TOME XXXVI. DÉCEMBRE.

8

CRITIQUE.

DE LA MISÉRE DES CLASSES LABORIEUSES
EN ANGLETERRE ET EN FRANCE,

PAR M. EUGENE BURET (1).

L'économie politique, que l'on a installée de prime-abord et dès le commencement de ce siècle sur le piédestal des sciences, est fort rudement attaquée aujourd'hui. Les faits se lèvent en masse et lui tombent de toute part sur les bras. Cette science, telle du moins que l'école anglaise nous l'a donnée, a déjà passé l'âge des oracles et des initiés, la période sacerdotale, comme on dit. Des dissidens nombreux en sont venus à traiter ses pontifes comme les praticiens d'aujourd'hui traitent les alchimistes du moyen-âge. Adam Smith et ses disciples ont eu affaire à la fois aux novateurs socialistes, saint-simoniens, phalanstériens, aux partisans de l'ancien régime industriel; et ce n'est pas tout, des esprits moins absolus, sans rompre avec tous les principes appliqués sous nos yeux, sans demander table rase de l'état de choses présent, ont vu leur foi au moins ébranlée. La mésintelligence qui éclate entre les faits économiques et certains principes de la science semblent aux uns parler assez haut pour condamner la théorie; d'autres veulent pousser à bout l'épreuve et attendre que le temps, ce grand critique des conceptions humaines, ait achevé son enseignement. Ici, par malheur, les trésors de l'expérience pourraient ressembler aux trésors de colère du Dieu d'Israël.

(1) 2 vol. in-8°, chez Paulin.

Les études économiques ont procédé à l'inverse de Dante, qui, dans son pélerinage, commence par la région des ténèbres, pour s'élever vers le monde de la béatitude et de la lumière; l'économie politique, au rebours, s'est installée tout d'abord dans le paradis industriel; elle a rêvé platoniquement sur la richesse des nations, sauf à redescendre tristement pour en visiter les limbes. La misère des nations, c'est la contre-partie du poème, c'est le purgatoire, dont il faut maintenant descendre les cercles jusqu'au fond.

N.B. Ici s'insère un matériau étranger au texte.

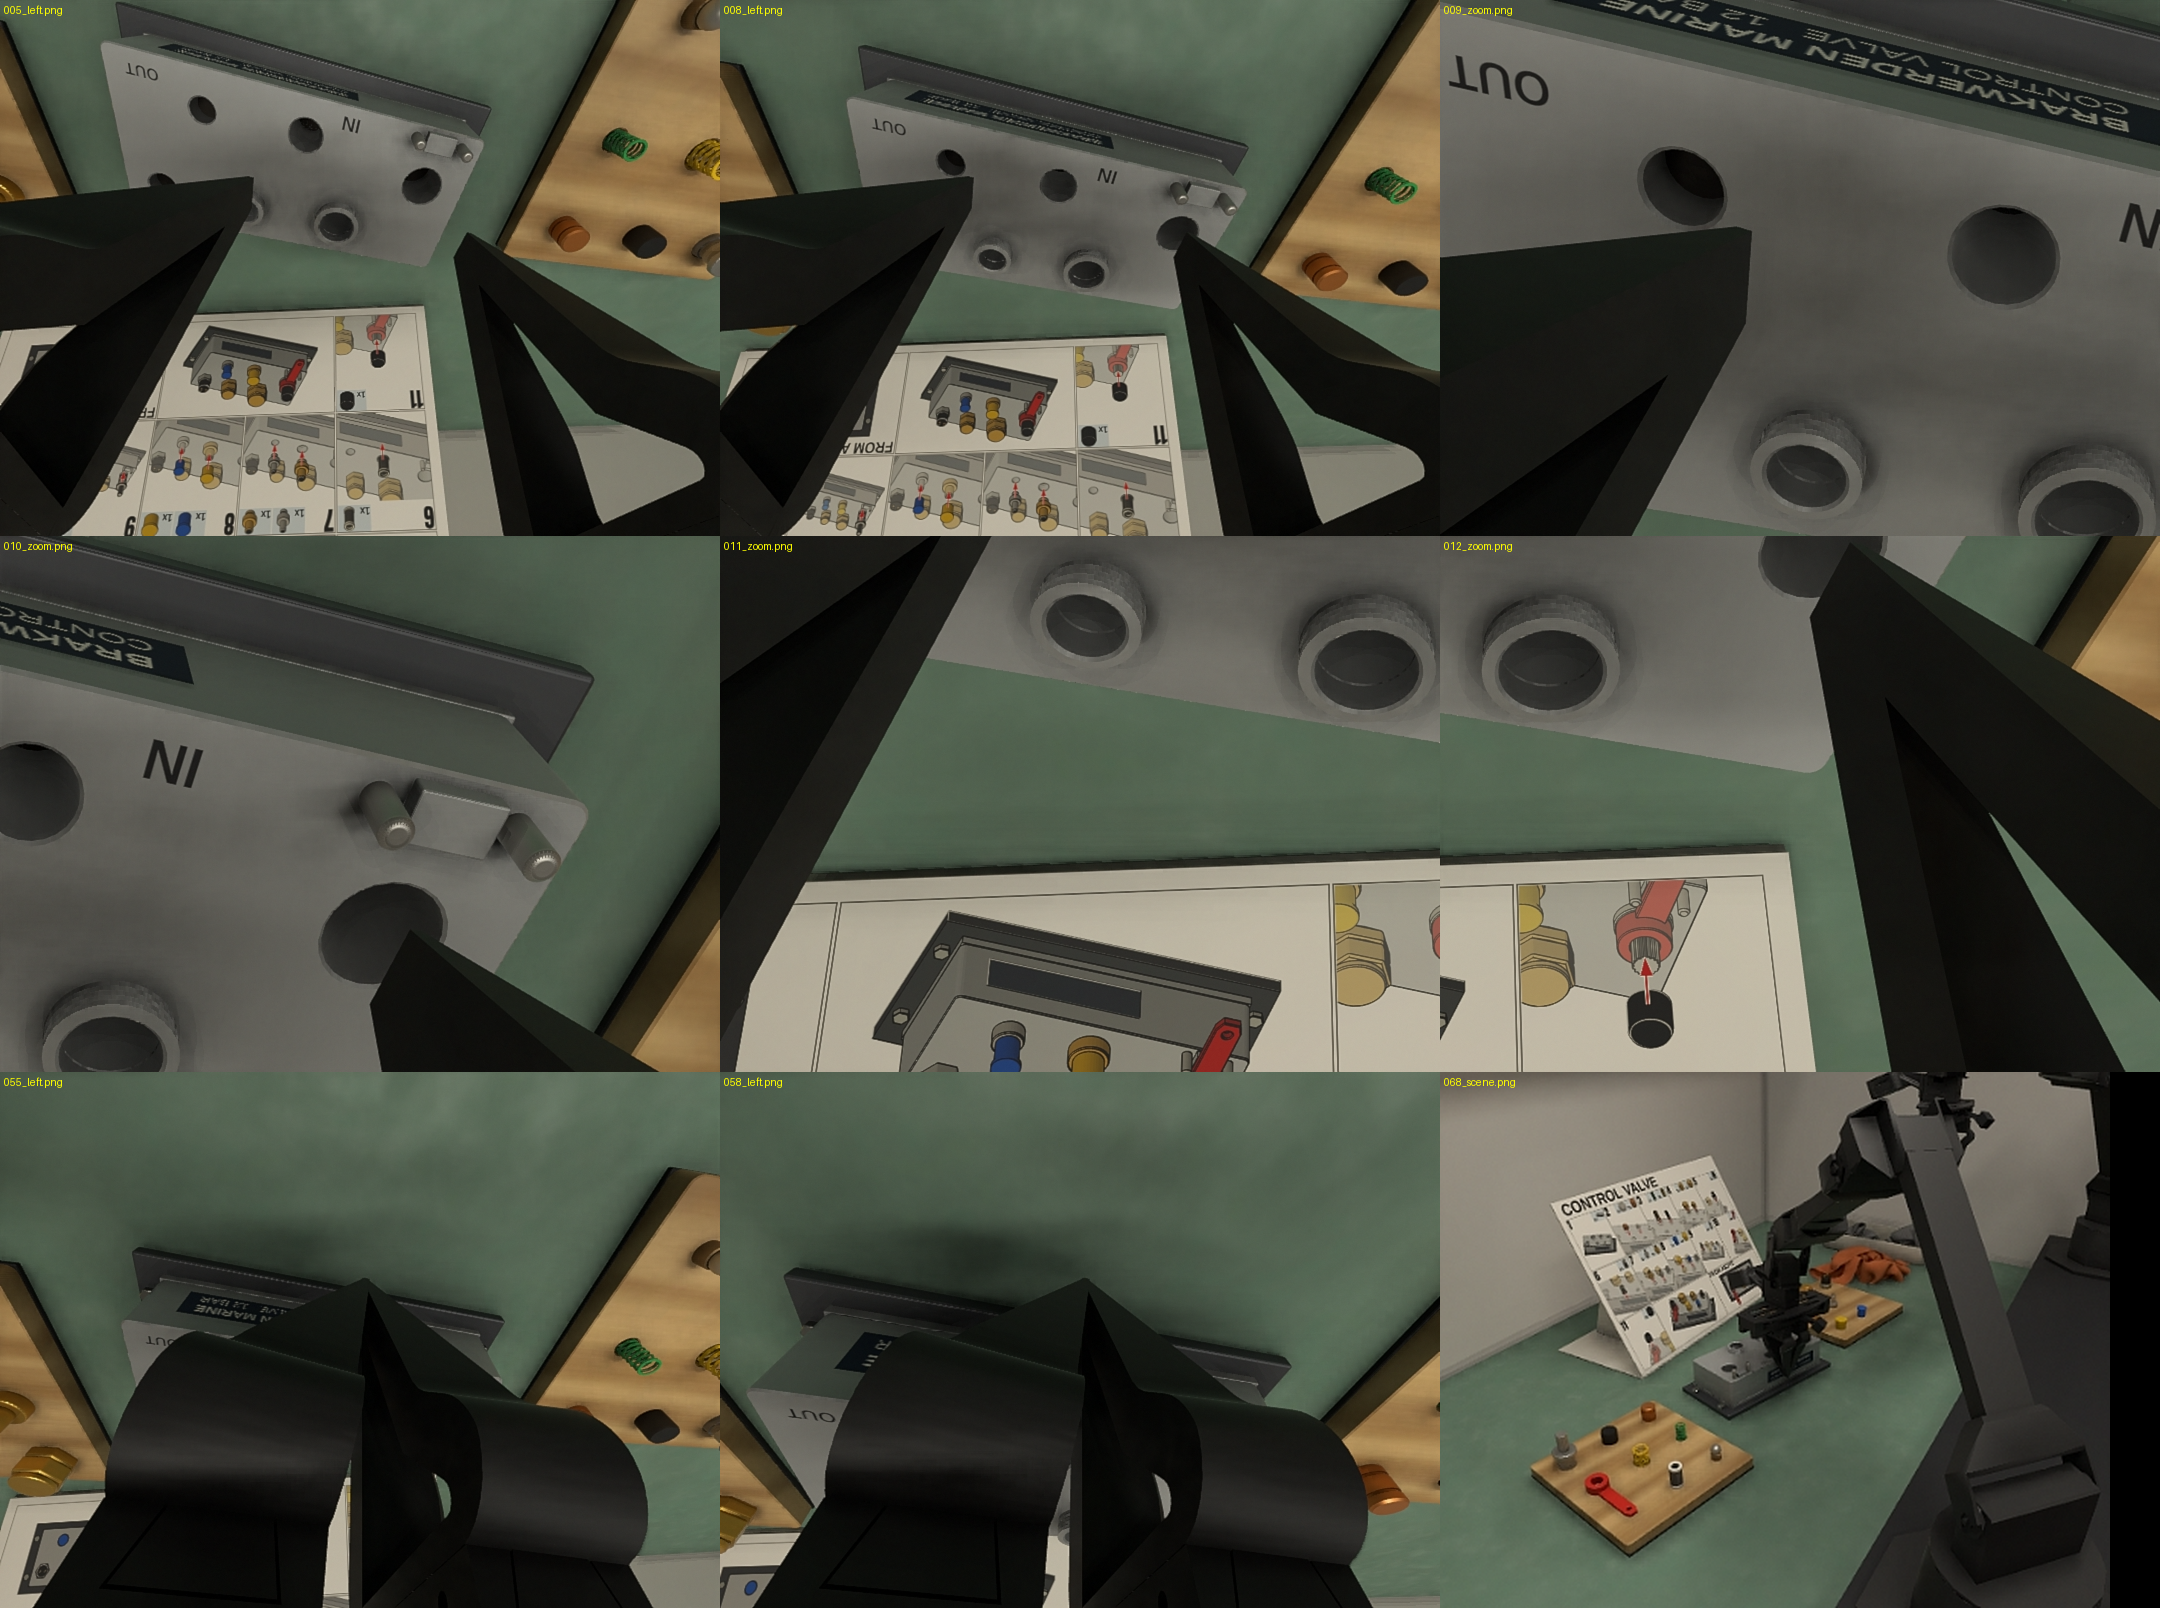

Des esprits dont il y aurait déjà à louer le courage se sont engagés, depuis ces derniers temps, dans ces routes; des travaux d'un grave intérêt, ceux du docteur Villermé, de M. de Villeneuve, de M. de Gerando, ont tenté de réconcilier les idées économiques avec le sentiment moral. Ces travaux spéciaux, qui concernent la France, ont sondé plus d'une plaie profonde de notre état social. M. Eugène Buret, dans le livre que nous voulons examiner, se donne une carrière plus vaste; prenant pour tâche d'étudier à fond et dans tous ses replis le redoutable fléau de la misère, qui fait cortège à l'industrie moderne, il a cru rationnel de faire entrer dans le cadre de ses études le pays où le mal est le plus caractérisé. L'Angleterre tient ici le premier rang; elle a toute l'importance et tout le fardeau d'un premier rôle. C'est là que l'on trouve aux faits économiques une physionomie décidée, et qu'ils n'ont pas ailleurs à ce degré. L'Angleterre tient école; elle expérimente pour le monde, elle a marché à pas de géant dans ce champ de l'industrie où les désastres ont été mesurés sur les succès; et le pays qui a créé la science de la richesse des nations se trouve être celui où s'est creusé le plus profondément l'abîme de la misère.

Devant un tel sujet d'études on peut ajourner les abstractions de la science, les subtilités de casuiste à propos de salaire, pour songer au sort des salariés, la métaphysique du fermage et de la rente, la formule du marché, spéculations qui font oublier que les produits sont faits pour les hommes et non les hommes pour les produits, comme on l'a dit fort heureusement.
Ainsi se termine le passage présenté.